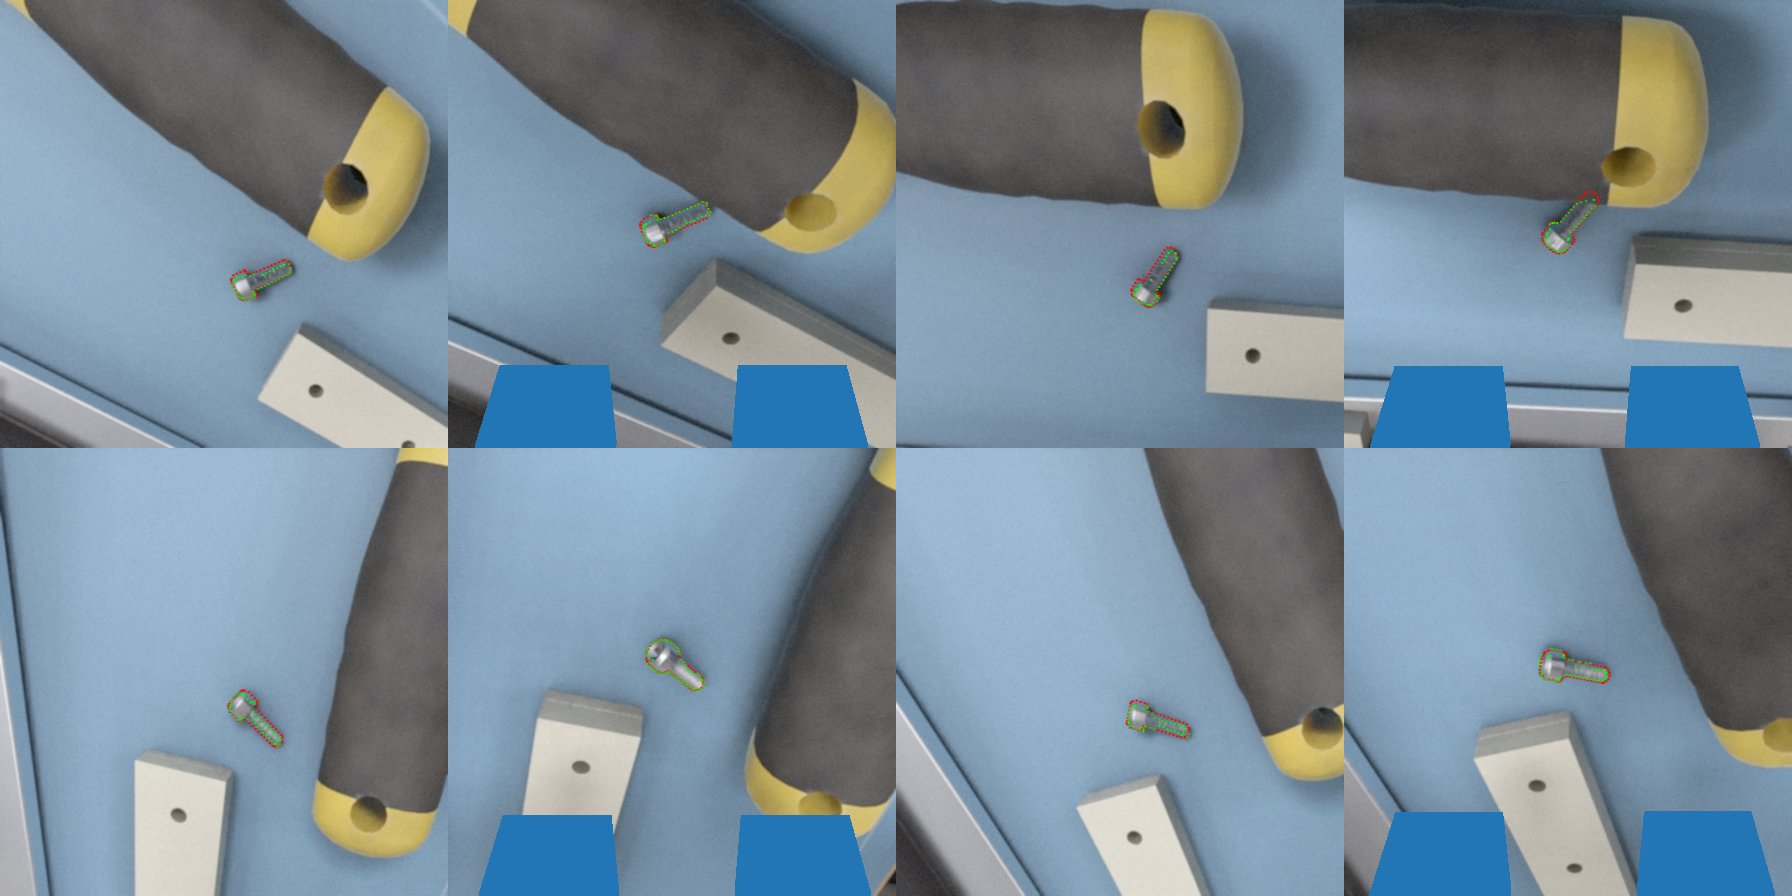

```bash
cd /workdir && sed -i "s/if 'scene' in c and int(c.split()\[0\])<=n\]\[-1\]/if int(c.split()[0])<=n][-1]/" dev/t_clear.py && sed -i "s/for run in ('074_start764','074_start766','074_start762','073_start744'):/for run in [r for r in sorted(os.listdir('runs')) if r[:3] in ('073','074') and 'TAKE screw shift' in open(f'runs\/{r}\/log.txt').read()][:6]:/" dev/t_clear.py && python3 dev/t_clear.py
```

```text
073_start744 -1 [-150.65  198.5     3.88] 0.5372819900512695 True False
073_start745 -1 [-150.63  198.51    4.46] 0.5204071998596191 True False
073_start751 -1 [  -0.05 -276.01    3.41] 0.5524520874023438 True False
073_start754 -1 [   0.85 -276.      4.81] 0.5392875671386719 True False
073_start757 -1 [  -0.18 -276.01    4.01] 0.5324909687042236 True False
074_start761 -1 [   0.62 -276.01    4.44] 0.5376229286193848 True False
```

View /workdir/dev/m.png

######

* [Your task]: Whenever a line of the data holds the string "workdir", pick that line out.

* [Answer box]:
cd /workdir && sed -i "s/if 'scene' in c and int(c.split()\[0\])<=n\]\[-1\]/if int(c.split()[0])<=n][-1]/" dev/t_clear.py && sed -i "s/for run in ('074_start764','074_start766','074_start762','073_start744'):/for run in [r for r in sorted(os.listdir('runs')) if r[:3] in ('073','074') and 'TAKE screw shift' in open(f'runs\/{r}\/log.txt').read()][:6]:/" dev/t_clear.py && python3 dev/t_clear.py
View /workdir/dev/m.png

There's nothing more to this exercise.